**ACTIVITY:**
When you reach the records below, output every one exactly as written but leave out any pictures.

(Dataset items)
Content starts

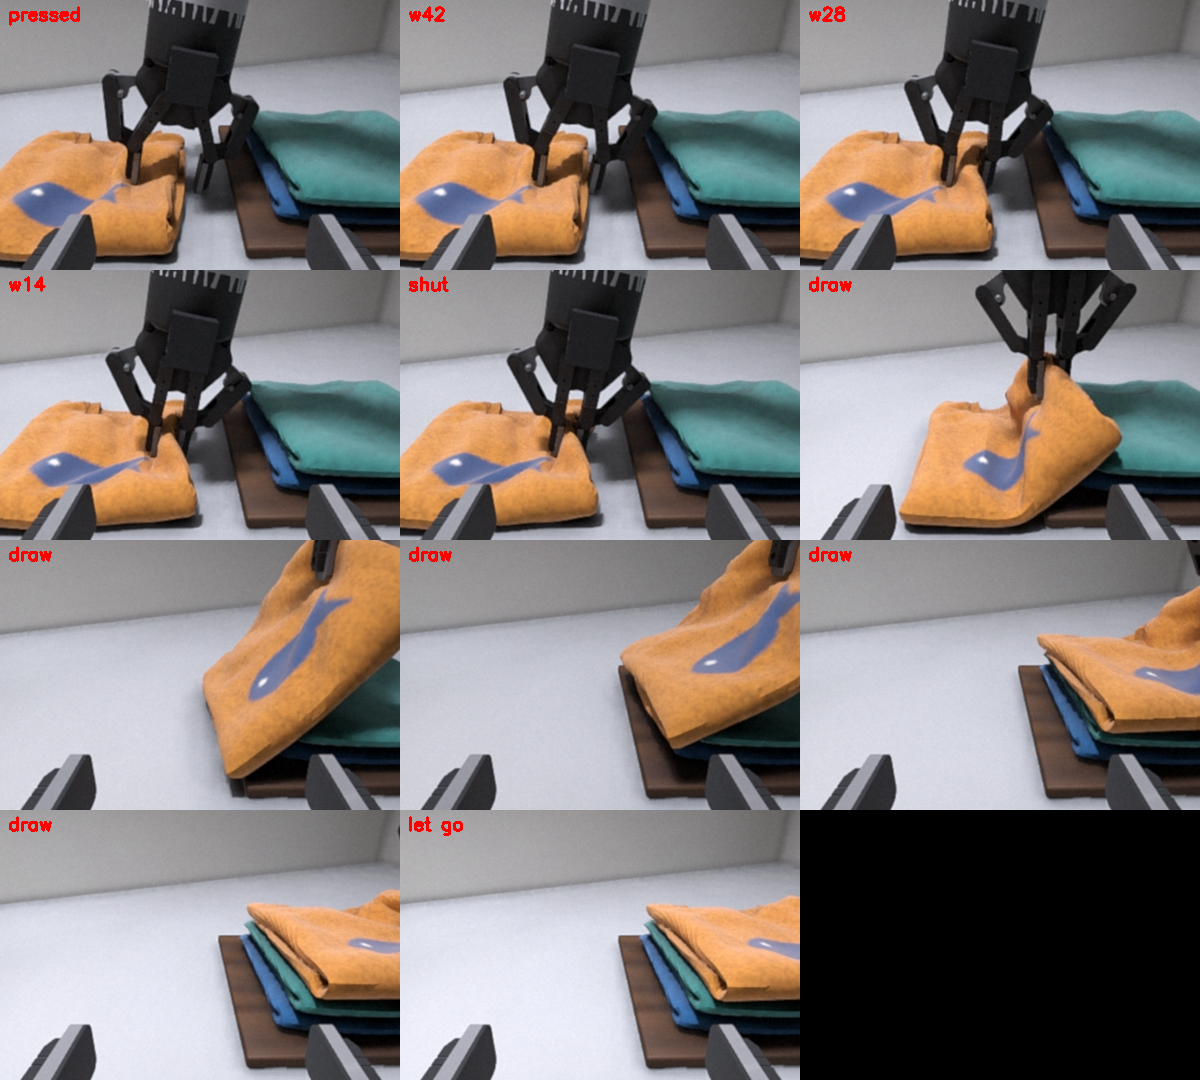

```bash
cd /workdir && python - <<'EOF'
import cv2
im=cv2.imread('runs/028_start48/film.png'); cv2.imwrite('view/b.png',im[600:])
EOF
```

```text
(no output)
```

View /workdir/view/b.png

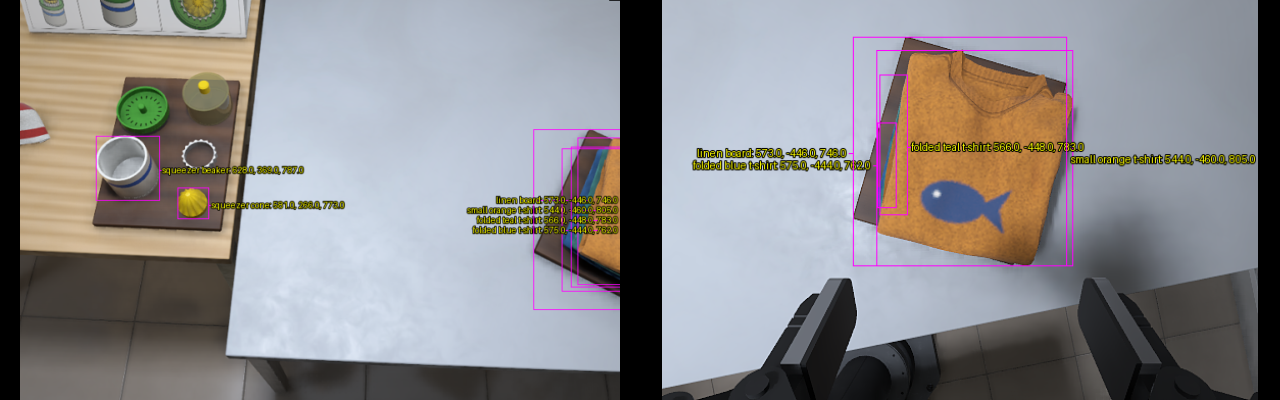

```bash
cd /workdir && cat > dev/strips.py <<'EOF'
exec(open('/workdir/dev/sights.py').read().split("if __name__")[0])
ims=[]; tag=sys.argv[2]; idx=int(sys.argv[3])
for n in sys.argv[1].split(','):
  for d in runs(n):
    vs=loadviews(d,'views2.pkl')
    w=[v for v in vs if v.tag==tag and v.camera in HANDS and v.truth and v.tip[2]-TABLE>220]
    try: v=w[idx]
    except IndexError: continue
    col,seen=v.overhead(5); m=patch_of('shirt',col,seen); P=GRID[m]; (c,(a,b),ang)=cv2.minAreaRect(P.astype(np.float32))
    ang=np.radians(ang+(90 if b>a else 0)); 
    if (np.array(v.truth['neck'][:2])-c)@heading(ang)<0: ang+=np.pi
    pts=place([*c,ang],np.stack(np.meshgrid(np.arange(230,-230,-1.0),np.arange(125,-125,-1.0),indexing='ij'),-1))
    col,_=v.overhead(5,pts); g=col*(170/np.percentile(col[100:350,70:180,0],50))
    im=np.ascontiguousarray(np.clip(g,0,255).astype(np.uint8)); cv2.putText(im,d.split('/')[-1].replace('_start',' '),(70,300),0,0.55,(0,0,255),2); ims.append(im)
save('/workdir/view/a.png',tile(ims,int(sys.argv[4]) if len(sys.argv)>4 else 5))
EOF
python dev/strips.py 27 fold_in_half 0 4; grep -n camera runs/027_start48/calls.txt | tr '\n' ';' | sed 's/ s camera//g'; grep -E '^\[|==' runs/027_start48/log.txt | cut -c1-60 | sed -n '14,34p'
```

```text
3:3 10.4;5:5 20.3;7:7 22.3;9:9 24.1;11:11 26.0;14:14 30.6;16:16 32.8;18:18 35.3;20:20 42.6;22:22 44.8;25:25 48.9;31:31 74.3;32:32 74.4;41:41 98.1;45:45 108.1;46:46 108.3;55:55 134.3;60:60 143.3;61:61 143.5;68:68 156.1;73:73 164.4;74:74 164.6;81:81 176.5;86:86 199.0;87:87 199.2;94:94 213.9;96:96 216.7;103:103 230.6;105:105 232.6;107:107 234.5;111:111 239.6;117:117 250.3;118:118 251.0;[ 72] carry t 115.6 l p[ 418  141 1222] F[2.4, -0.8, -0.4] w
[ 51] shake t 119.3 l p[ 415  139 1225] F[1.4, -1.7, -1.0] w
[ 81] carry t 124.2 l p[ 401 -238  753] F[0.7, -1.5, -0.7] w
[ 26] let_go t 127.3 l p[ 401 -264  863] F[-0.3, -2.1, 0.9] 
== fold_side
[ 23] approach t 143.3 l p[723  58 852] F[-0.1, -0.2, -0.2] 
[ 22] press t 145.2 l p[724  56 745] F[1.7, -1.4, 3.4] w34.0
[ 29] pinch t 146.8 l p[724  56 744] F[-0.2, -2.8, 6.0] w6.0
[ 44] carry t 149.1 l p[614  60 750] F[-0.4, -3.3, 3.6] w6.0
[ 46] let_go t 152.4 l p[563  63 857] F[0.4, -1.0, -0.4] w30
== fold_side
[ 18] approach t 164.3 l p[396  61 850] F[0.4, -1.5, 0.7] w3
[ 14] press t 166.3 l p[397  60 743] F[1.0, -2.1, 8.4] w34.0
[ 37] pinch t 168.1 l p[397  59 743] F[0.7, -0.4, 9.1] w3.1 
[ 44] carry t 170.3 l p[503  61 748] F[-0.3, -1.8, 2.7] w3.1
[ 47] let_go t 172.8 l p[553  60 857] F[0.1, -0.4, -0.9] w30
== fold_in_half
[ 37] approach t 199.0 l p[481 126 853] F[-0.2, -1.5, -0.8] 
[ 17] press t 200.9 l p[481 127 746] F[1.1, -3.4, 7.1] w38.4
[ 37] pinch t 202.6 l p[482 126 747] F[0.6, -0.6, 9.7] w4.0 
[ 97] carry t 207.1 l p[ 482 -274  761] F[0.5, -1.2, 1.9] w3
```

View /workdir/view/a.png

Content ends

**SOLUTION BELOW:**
```bash
cd /workdir && python - <<'EOF'
import cv2
im=cv2.imread('runs/028_start48/film.png'); cv2.imwrite('view/b.png',im[600:])
EOF
```

```text
(no output)
```

View /workdir/view/b.png


```bash
cd /workdir && cat > dev/strips.py <<'EOF'
exec(open('/workdir/dev/sights.py').read().split("if __name__")[0])
ims=[]; tag=sys.argv[2]; idx=int(sys.argv[3])
for n in sys.argv[1].split(','):
  for d in runs(n):
    vs=loadviews(d,'views2.pkl')
    w=[v for v in vs if v.tag==tag and v.camera in HANDS and v.truth and v.tip[2]-TABLE>220]
    try: v=w[idx]
    except IndexError: continue
    col,seen=v.overhead(5); m=patch_of('shirt',col,seen); P=GRID[m]; (c,(a,b),ang)=cv2.minAreaRect(P.astype(np.float32))
    ang=np.radians(ang+(90 if b>a else 0)); 
    if (np.array(v.truth['neck'][:2])-c)@heading(ang)<0: ang+=np.pi
    pts=place([*c,ang],np.stack(np.meshgrid(np.arange(230,-230,-1.0),np.arange(125,-125,-1.0),indexing='ij'),-1))
    col,_=v.overhead(5,pts); g=col*(170/np.percentile(col[100:350,70:180,0],50))
    im=np.ascontiguousarray(np.clip(g,0,255).astype(np.uint8)); cv2.putText(im,d.split('/')[-1].replace('_start',' '),(70,300),0,0.55,(0,0,255),2); ims.append(im)
save('/workdir/view/a.png',tile(ims,int(sys.argv[4]) if len(sys.argv)>4 else 5))
EOF
python dev/strips.py 27 fold_in_half 0 4; grep -n camera runs/027_start48/calls.txt | tr '\n' ';' | sed 's/ s camera//g'; grep -E '^\[|==' runs/027_start48/log.txt | cut -c1-60 | sed -n '14,34p'
```

```text
3:3 10.4;5:5 20.3;7:7 22.3;9:9 24.1;11:11 26.0;14:14 30.6;16:16 32.8;18:18 35.3;20:20 42.6;22:22 44.8;25:25 48.9;31:31 74.3;32:32 74.4;41:41 98.1;45:45 108.1;46:46 108.3;55:55 134.3;60:60 143.3;61:61 143.5;68:68 156.1;73:73 164.4;74:74 164.6;81:81 176.5;86:86 199.0;87:87 199.2;94:94 213.9;96:96 216.7;103:103 230.6;105:105 232.6;107:107 234.5;111:111 239.6;117:117 250.3;118:118 251.0;[ 72] carry t 115.6 l p[ 418  141 1222] F[2.4, -0.8, -0.4] w
[ 51] shake t 119.3 l p[ 415  139 1225] F[1.4, -1.7, -1.0] w
[ 81] carry t 124.2 l p[ 401 -238  753] F[0.7, -1.5, -0.7] w
[ 26] let_go t 127.3 l p[ 401 -264  863] F[-0.3, -2.1, 0.9] 
== fold_side
[ 23] approach t 143.3 l p[723  58 852] F[-0.1, -0.2, -0.2] 
[ 22] press t 145.2 l p[724  56 745] F[1.7, -1.4, 3.4] w34.0
[ 29] pinch t 146.8 l p[724  56 744] F[-0.2, -2.8, 6.0] w6.0
[ 44] carry t 149.1 l p[614  60 750] F[-0.4, -3.3, 3.6] w6.0
[ 46] let_go t 152.4 l p[563  63 857] F[0.4, -1.0, -0.4] w30
== fold_side
[ 18] approach t 164.3 l p[396  61 850] F[0.4, -1.5, 0.7] w3
[ 14] press t 166.3 l p[397  60 743] F[1.0, -2.1, 8.4] w34.0
[ 37] pinch t 168.1 l p[397  59 743] F[0.7, -0.4, 9.1] w3.1 
[ 44] carry t 170.3 l p[503  61 748] F[-0.3, -1.8, 2.7] w3.1
[ 47] let_go t 172.8 l p[553  60 857] F[0.1, -0.4, -0.9] w30
== fold_in_half
[ 37] approach t 199.0 l p[481 126 853] F[-0.2, -1.5, -0.8] 
[ 17] press t 200.9 l p[481 127 746] F[1.1, -3.4, 7.1] w38.4
[ 37] pinch t 202.6 l p[482 126 747] F[0.6, -0.6, 9.7] w4.0 
[ 97] carry t 207.1 l p[ 482 -274  761] F[0.5, -1.2, 1.9] w3
```

View /workdir/view/a.png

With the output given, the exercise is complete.